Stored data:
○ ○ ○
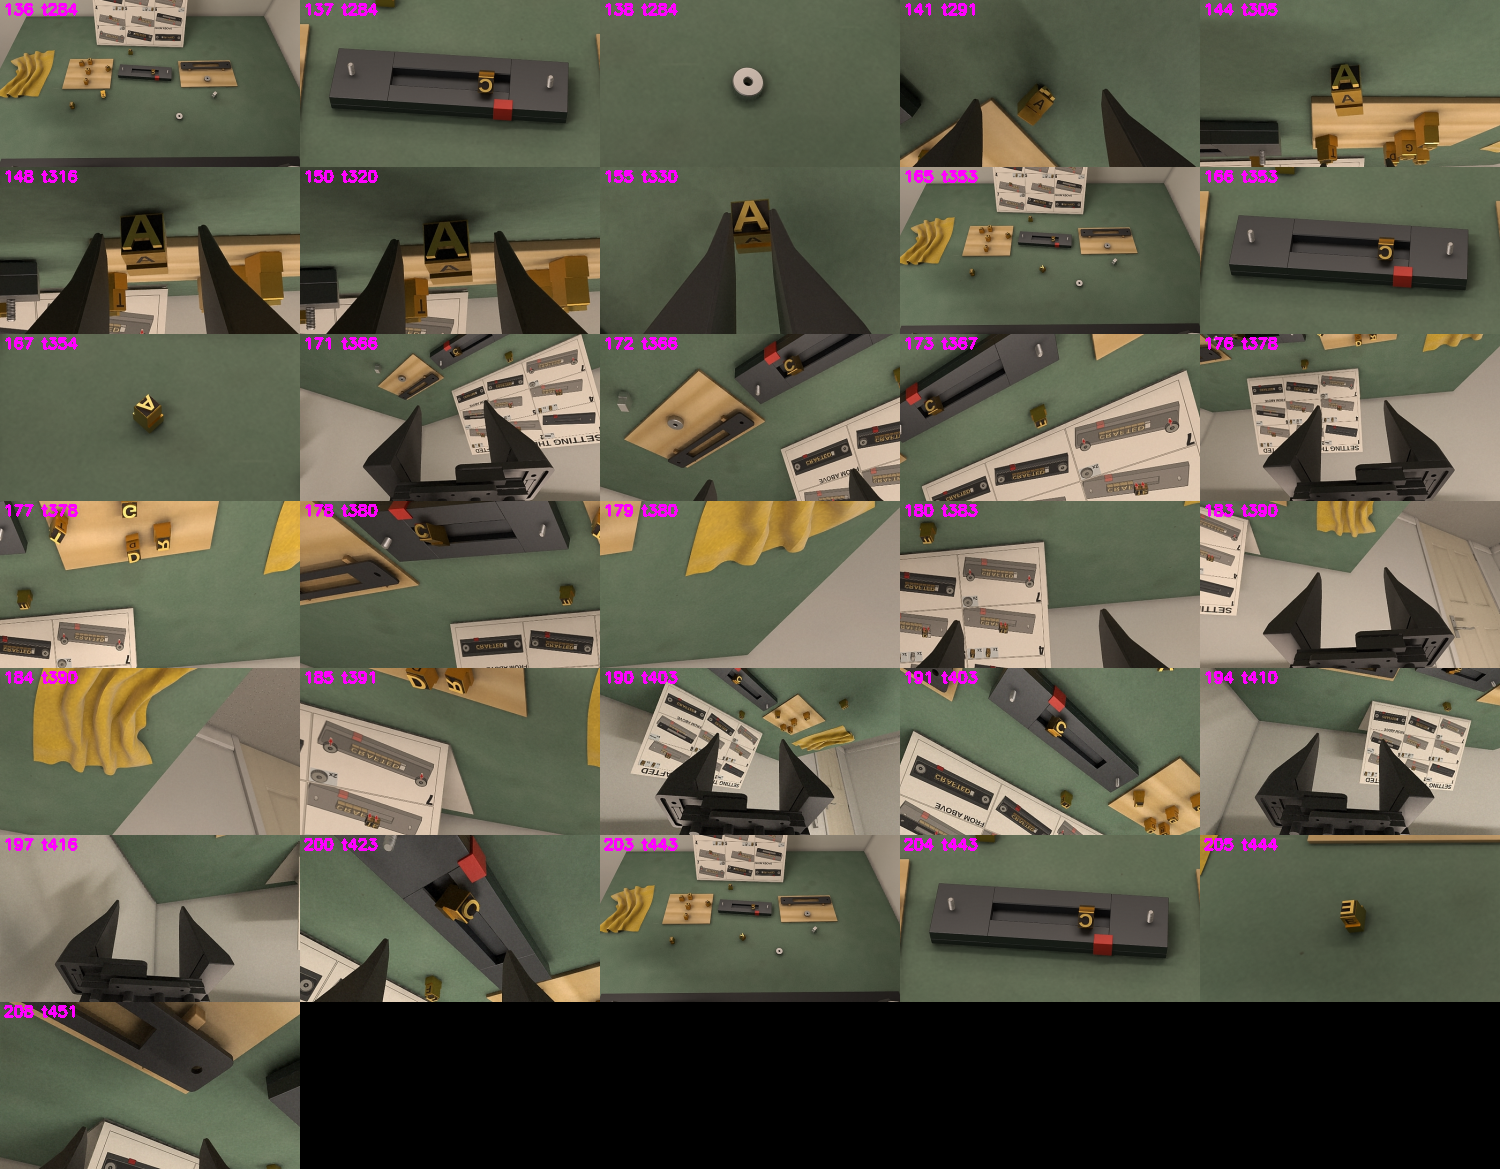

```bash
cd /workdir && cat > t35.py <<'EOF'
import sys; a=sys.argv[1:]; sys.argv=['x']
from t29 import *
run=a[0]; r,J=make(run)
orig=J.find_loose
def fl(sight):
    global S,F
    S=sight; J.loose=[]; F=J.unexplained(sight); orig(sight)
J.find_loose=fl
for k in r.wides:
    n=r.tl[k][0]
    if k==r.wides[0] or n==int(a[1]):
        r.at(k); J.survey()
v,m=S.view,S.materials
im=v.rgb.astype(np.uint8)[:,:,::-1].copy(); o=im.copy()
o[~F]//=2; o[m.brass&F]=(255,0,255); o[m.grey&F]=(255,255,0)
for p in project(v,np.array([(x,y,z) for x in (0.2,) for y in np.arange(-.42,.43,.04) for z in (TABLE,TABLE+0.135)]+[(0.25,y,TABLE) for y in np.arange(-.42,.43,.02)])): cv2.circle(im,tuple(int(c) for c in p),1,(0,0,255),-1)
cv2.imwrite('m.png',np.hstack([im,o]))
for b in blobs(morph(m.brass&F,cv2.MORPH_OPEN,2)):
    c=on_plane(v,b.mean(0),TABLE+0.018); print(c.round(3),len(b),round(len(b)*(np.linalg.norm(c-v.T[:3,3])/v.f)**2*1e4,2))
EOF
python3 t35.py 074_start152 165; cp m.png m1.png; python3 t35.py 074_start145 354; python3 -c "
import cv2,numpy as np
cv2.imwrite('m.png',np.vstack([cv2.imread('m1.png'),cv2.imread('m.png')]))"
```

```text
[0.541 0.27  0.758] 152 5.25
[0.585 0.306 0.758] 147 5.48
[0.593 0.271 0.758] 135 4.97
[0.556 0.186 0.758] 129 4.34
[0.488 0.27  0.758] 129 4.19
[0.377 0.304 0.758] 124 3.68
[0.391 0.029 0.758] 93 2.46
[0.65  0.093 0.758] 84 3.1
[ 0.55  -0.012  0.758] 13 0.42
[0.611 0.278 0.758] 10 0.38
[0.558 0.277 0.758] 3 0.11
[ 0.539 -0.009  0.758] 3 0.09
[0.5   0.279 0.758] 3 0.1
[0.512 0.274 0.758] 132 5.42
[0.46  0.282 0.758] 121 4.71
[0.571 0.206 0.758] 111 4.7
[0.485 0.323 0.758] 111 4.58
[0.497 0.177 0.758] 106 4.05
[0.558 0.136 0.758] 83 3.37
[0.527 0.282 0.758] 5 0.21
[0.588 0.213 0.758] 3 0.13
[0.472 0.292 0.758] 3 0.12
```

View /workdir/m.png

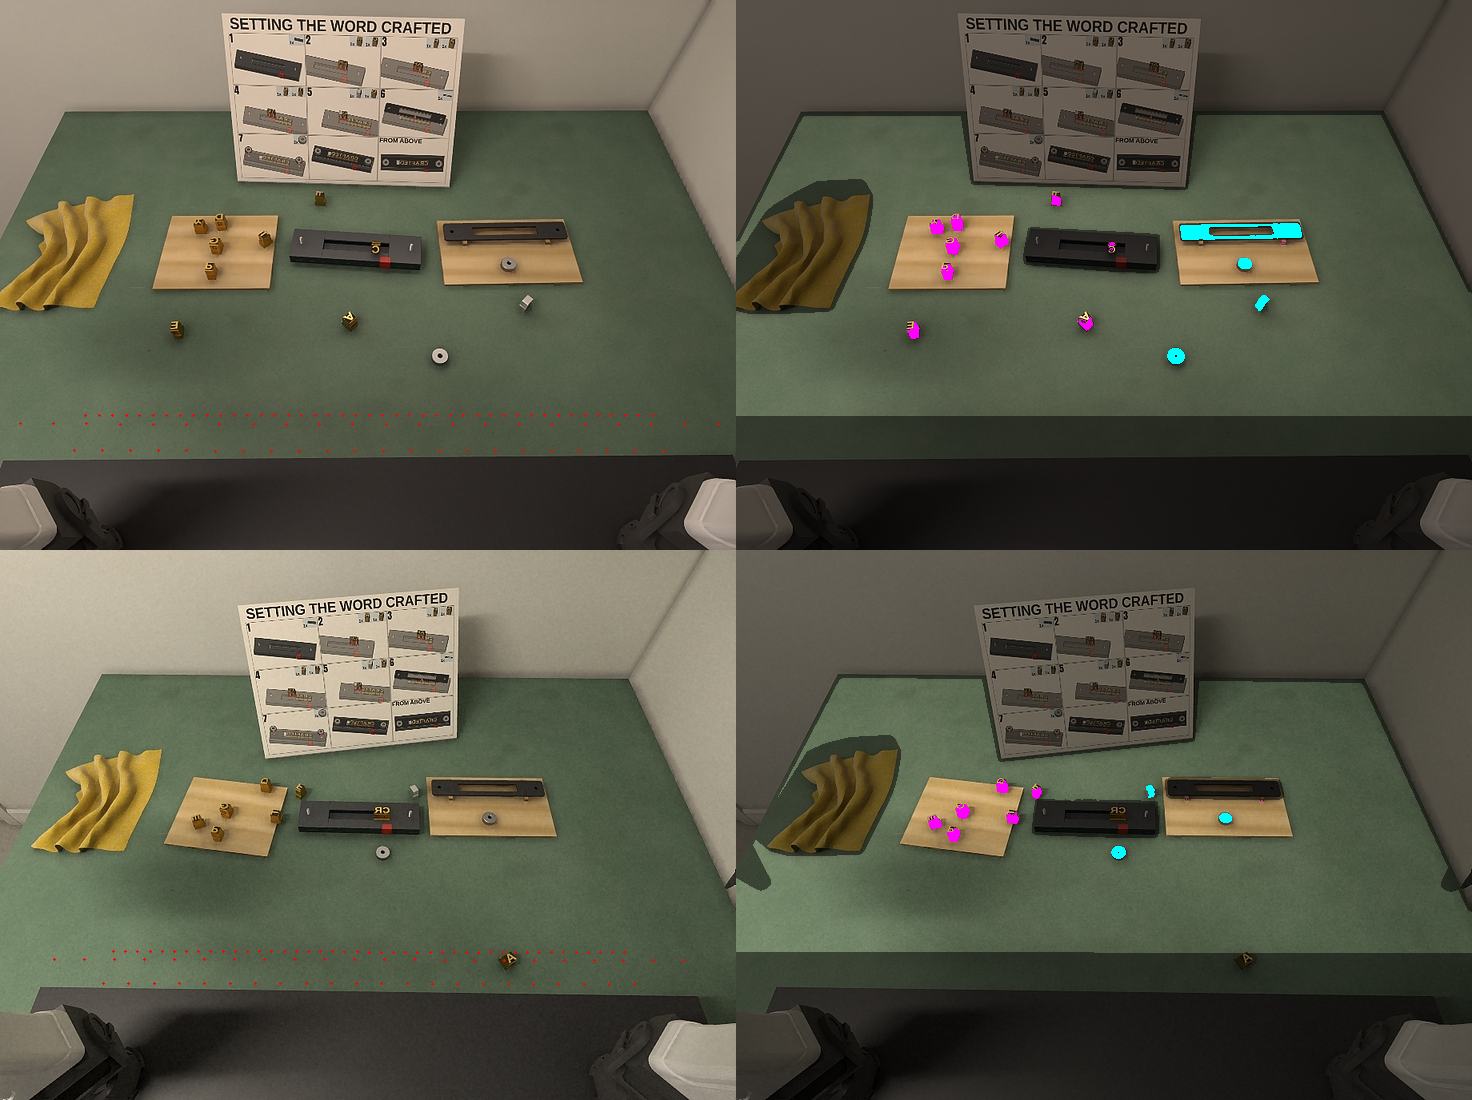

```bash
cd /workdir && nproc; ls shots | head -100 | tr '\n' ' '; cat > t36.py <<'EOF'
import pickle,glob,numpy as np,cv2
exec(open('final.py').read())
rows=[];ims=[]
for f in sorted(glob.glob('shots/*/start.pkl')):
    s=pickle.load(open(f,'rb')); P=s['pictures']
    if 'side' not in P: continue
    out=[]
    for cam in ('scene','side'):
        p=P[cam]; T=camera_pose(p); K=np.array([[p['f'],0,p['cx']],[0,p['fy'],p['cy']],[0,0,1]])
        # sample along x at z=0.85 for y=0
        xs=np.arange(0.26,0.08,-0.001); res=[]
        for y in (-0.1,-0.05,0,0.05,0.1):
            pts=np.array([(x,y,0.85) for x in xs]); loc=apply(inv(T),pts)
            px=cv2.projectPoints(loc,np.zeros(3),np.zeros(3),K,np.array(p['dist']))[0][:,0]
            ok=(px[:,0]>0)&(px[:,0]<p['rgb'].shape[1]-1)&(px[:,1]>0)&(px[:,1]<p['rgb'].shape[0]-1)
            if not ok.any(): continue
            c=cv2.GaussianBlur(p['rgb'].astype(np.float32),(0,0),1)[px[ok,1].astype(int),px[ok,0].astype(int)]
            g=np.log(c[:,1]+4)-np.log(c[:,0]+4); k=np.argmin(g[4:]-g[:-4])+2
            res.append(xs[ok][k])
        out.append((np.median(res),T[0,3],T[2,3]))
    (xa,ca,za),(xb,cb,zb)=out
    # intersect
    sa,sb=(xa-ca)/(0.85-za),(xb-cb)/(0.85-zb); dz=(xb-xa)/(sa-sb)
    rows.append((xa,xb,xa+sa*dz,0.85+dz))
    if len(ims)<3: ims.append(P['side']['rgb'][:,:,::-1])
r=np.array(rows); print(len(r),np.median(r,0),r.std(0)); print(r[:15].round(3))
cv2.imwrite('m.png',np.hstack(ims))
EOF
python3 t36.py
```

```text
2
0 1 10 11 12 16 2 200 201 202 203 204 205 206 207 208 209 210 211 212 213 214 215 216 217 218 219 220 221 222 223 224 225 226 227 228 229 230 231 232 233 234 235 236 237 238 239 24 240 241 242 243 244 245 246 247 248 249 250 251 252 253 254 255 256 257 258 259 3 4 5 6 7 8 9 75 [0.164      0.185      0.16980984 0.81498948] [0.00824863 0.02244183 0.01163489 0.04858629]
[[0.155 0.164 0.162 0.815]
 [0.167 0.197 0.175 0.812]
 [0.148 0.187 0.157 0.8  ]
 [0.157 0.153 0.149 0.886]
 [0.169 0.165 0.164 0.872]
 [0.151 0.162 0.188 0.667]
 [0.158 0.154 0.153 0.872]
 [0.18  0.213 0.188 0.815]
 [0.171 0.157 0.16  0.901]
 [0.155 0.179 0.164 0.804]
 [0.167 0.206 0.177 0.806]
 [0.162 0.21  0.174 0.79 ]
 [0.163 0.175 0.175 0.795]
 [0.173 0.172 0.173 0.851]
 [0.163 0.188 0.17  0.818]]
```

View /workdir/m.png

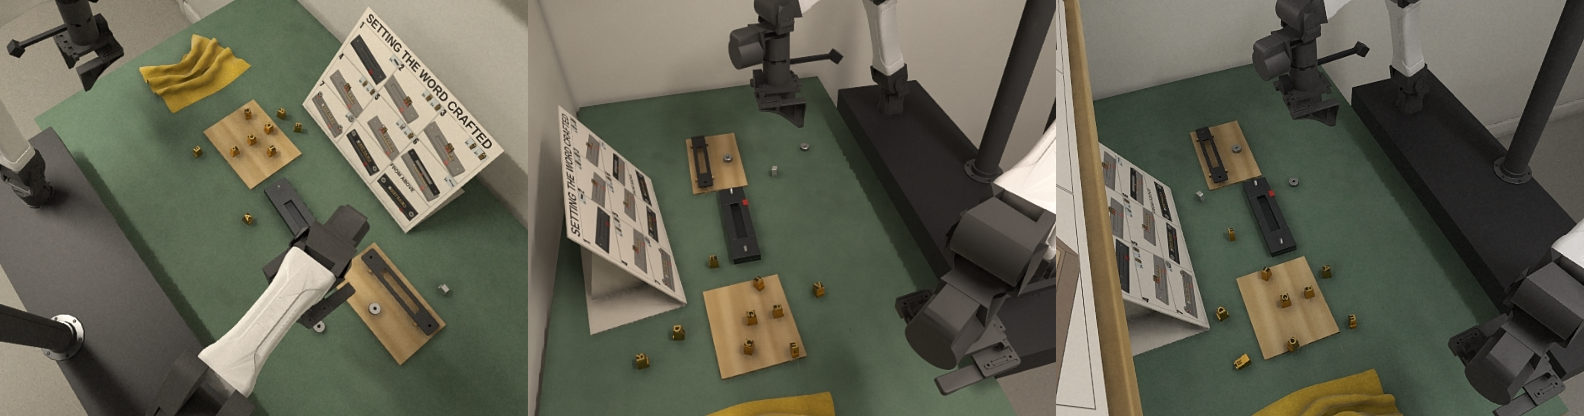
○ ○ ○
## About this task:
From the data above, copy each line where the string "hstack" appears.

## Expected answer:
cv2.imwrite('m.png',np.hstack([im,o]))
cv2.imwrite('m.png',np.hstack(ims))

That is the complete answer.